The intent being you could set an environment variable like the following.

export CASC_VAULT_APPROLE='{ABC1234AAAAAQ1/JHKggxIlBcuVqegoa2AdyVaNvjWIFk430/vI4jEBM=}'
export CASC_VAULT_APPROLE_SECRET='{DEF5678AAAAAQ1/JHKggxIlBcuVqegoa2AdyVaNvjWIFk430/vI4jEBM=}'

This implementation would enable CASC_VAULT_FILE vault properties file to also support encrypted secrets in its file so you're not storing secrets as plain text on disk.

Reasoning

This is especially important in backups. I store the Jenkins secret keys ($JENKINS_HOME/secret*) separately from the Jenkins backup so that Jenkins backup config is secured (encrypted at rest).

In a long-lived production configuration, an admin could run hudson.util.Secret.fromString('plain text').getEncryptedValue() in the script console to get the desired encrypted string. This would be typical for a migration from an existing Jenkins instance to using JCasC.

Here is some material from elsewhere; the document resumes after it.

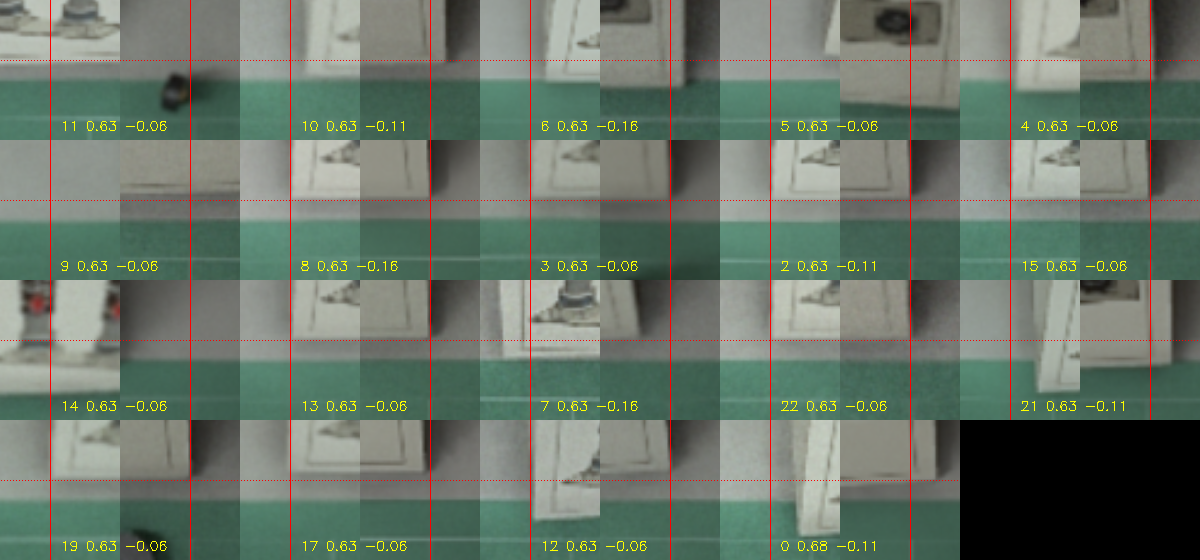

samrocketman commented 3 years ago

How I would bootstrap new environments

I would have a $JENKINS_HOME/init.groov.d/init-jcasc.groovy initialization script which would do the following.

  1. In AWS, there would be an instance role to AWS Secrets manager granting read access as well as read access to an S3 bucket containing jenkins.yaml jcasc file for dev/staging/prod blue/green.
  2. If $JENKINS_HOME/vault-secretsource.properties file does not exist; create it pulling properties from AWS secrets manager.
  3. If $JENKINS_HOME/jenkins.yaml file does not exist; copy it from S3. (use SHA256 hashing to verify it is up to date or update it).
  4. Reload JCasC via Java APIs. I verified through code review that a configuration reload would re-intialize all Secret sources including VaultSecretSource.
samrocketman commented 3 years ago

What are your thoughts on my proposed solution? I could open a PR but I might need help with mocking/testing as that's an area where I'm weak.

I could compile it and run it on a live Jenkins instance manually to verify it works.